I should say, I am a Millennial, born in 1986 and probably the cliché of what a Millennial looks like. Insecure, liberal, white, middle class (Is this how we talk about every generation? Are there different names for generations if you're not in the privileged class?). Filled with guilt because of a growing global awareness but also a deep selfish entitlement. Disaffected and probably quite lazy. Hi there! As these stories are in some ways about my experience, I find myself often enjoying them. They speak to me. And at the same times I see them as part of a larger conversation going on in SFF, one that reflects ideas of globalization and post-colonialism. But I should get to my point, I guess...

Anyway, these stories. I think I was first recognizing it when I read "Please Undo This Hurt" by Seth Dickinson (Tor.com). The story is about two people struggling with guilt, with the desire to do no harm and the knowledge that they cannot possibly live up to that. Or, as the main character relates, "I have this stupid compassion in me, and it cries out for the hurts of others" and as her friend says "I’m a good guy, I don’t want to do anyone any harm, so I’m going to opt out." She finds a number that she can call to take her out of the world. But not just that, to make it so that she never existed. To make it so that all the harm she caused will be undone. The story is about wanting to not be a part of the shit of the world, the systems of oppression and pain. It's about wanting to opt out of the system. The story ends with the characters deciding not to, of course, because "He wouldn’t have to care anymore, of course. But he still cares. That’s how compassion works." Now, I like the story. It's a philosophy argument as much as a story, but the message is that you can't universalize opting out. That if you did the people who didn't care would be the only ones left and that wouldn't actually undo any harm. That even if you can't fix anything, it's worth it to try to do good. As someone who feels a bit put upon in this country for not living up to the promise of my parents' generation, I understand both the urge to opt out and the reassurance of being told that it's okay not to.
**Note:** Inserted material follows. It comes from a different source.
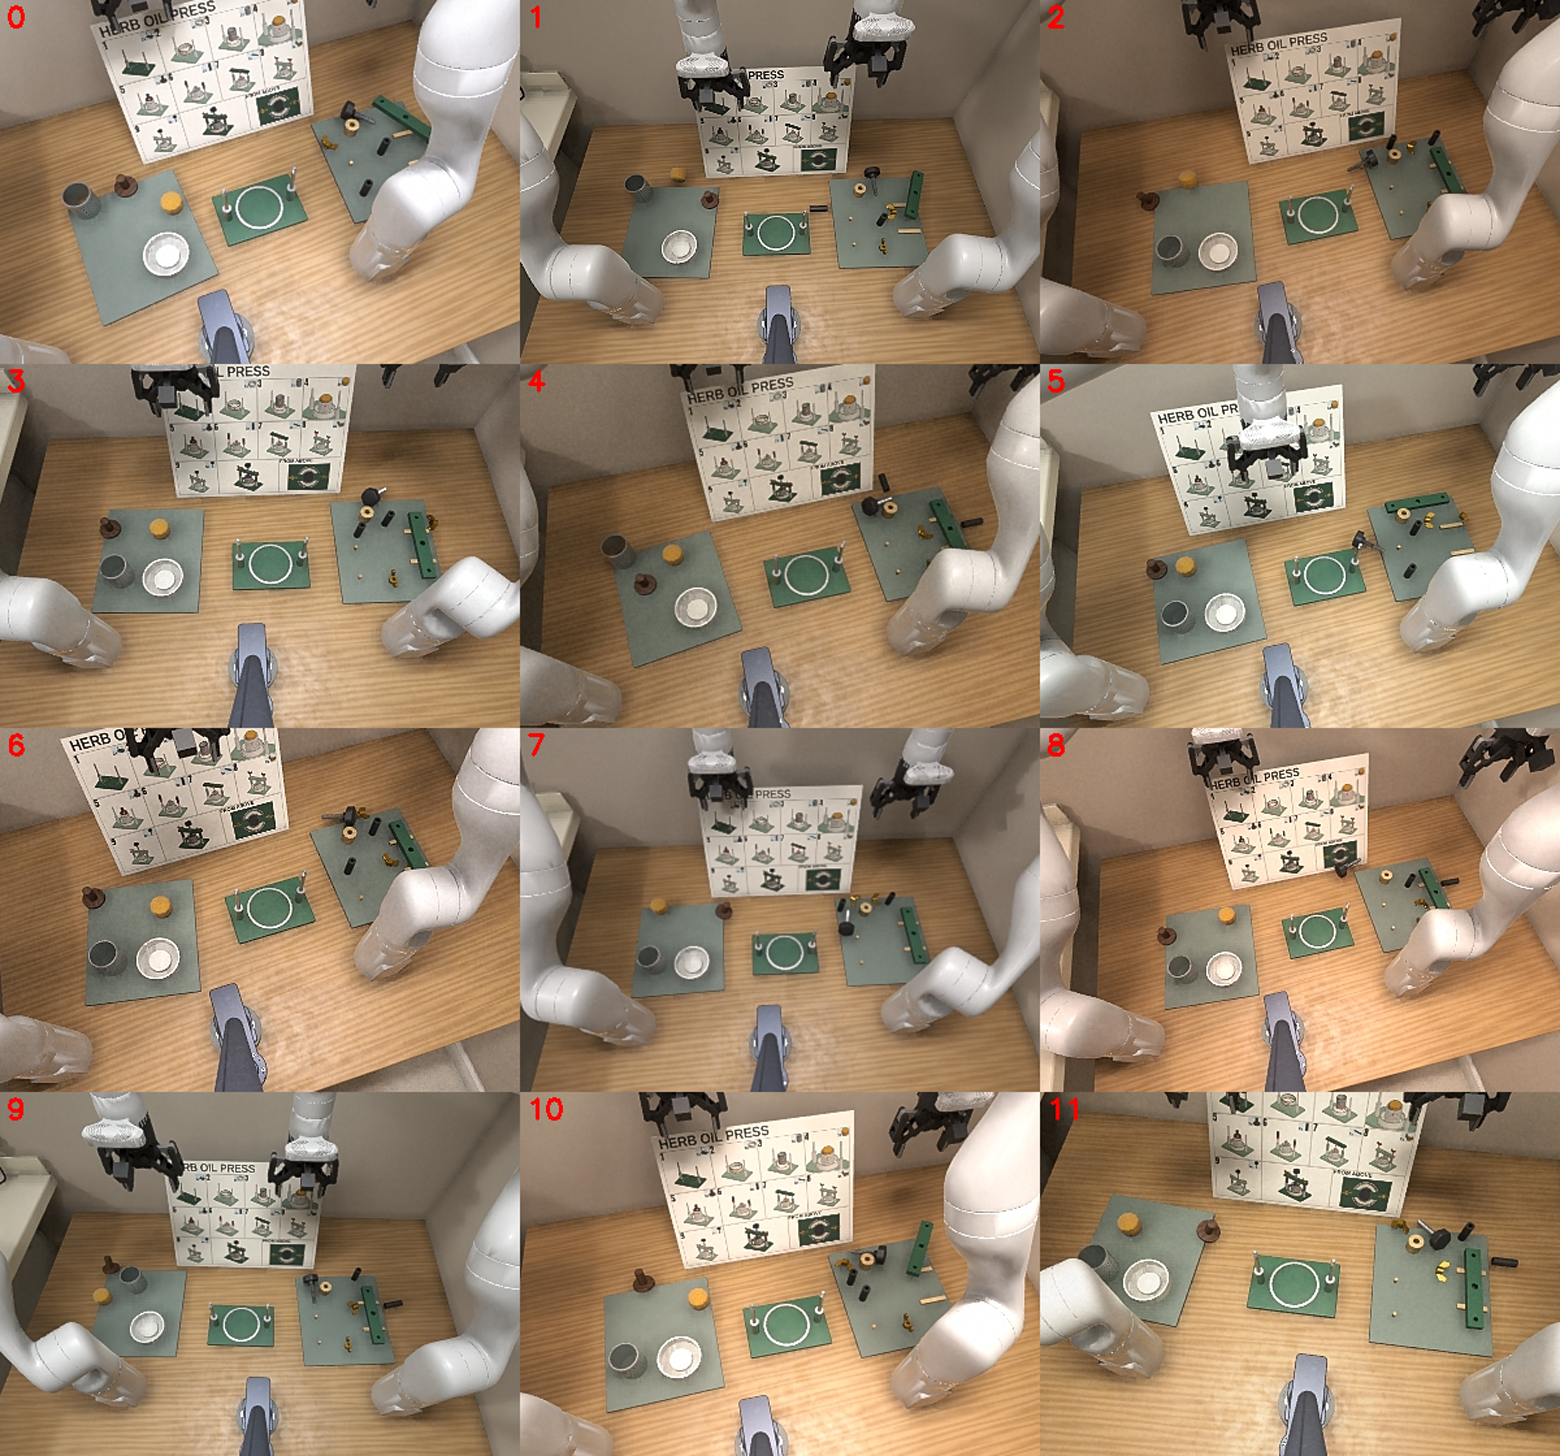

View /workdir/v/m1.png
But this isn't the only story dealing with what I see as the "Millennial experience." In Sunny Moraine's "Dispatches from a Hole in the World" (Nightmare), the main character is studying the Year of Suicide, where Millennials did opt out, where over three hundred thousand Millennials killed themselves (this idea was also touched on in "Ten Things to Know About the Ten Questions" by Gwendolyn Kiste but I think Moraine's story is more about opting out and less about depression as I read Kiste's story). This story draws the line a bit more firmly along generational lines, and touches on a lot of the Millennial disappointments and concerns, the dissatisfaction. The main character puts it pretty clearly with "Look: don’t you judge us for opting out of a fucking lie. Don’t you ever do that." And that line speaks to me, because it is a lie that this generation was sold and then, when we were old enough to see the lie, expected to pass along. Despite the fact that it had stopped being beneficial to do so. Success had been horded by the successful, and everyone was told to play along, pass it on, despite seeing no benefit. There is something selfish there, yes, a feeling that hey, we weren't meant to have to try so hard. We were told it would be easy, that we'd have it as easy as our parents. And we don't. It's a loss of privilege that we at the same time see as a loss of something we never earned and also as a wound. Here again, though, the story argues for engagement, for pushing past the wounded feeling and coming through to try to do good. As the main characters says, "We can’t leave the holes in the world." That, in the end, we are responsible for trying to treat the wounds, despite our own dissatisfaction or pain.

Lastly I want to touch on the much more explicit "Where the Millennials Went" by Zach Lisabeth (Fantasy Scroll), where there is an actual fantasy world that people can travel to in order to escape the disappointment that is adulthood. A place of childhood promises. Freedom from student loans and predatory housing practices. A place where "President Maggie greeted each and every one of her constituents with a participation trophy and a flexible career. Together they ushered in a golden age of peace, prosperity, and access to contraception." A dream world. Here, opting out becomes a way of gathering power, a metaphor for refusing to accept the shit and standing up and fighting for better things. The revolution in this fantasy world stands in for voting and making the world better by reform. Like the previous stories, the center of the plot and message is on wanting to opt out (though of the three this is the only one that doesn't use that term). But it's clear that the goal here is to achieve those things that have been stripped away, to get back to what we were promised. Again, the point is engagement, reform, resistance.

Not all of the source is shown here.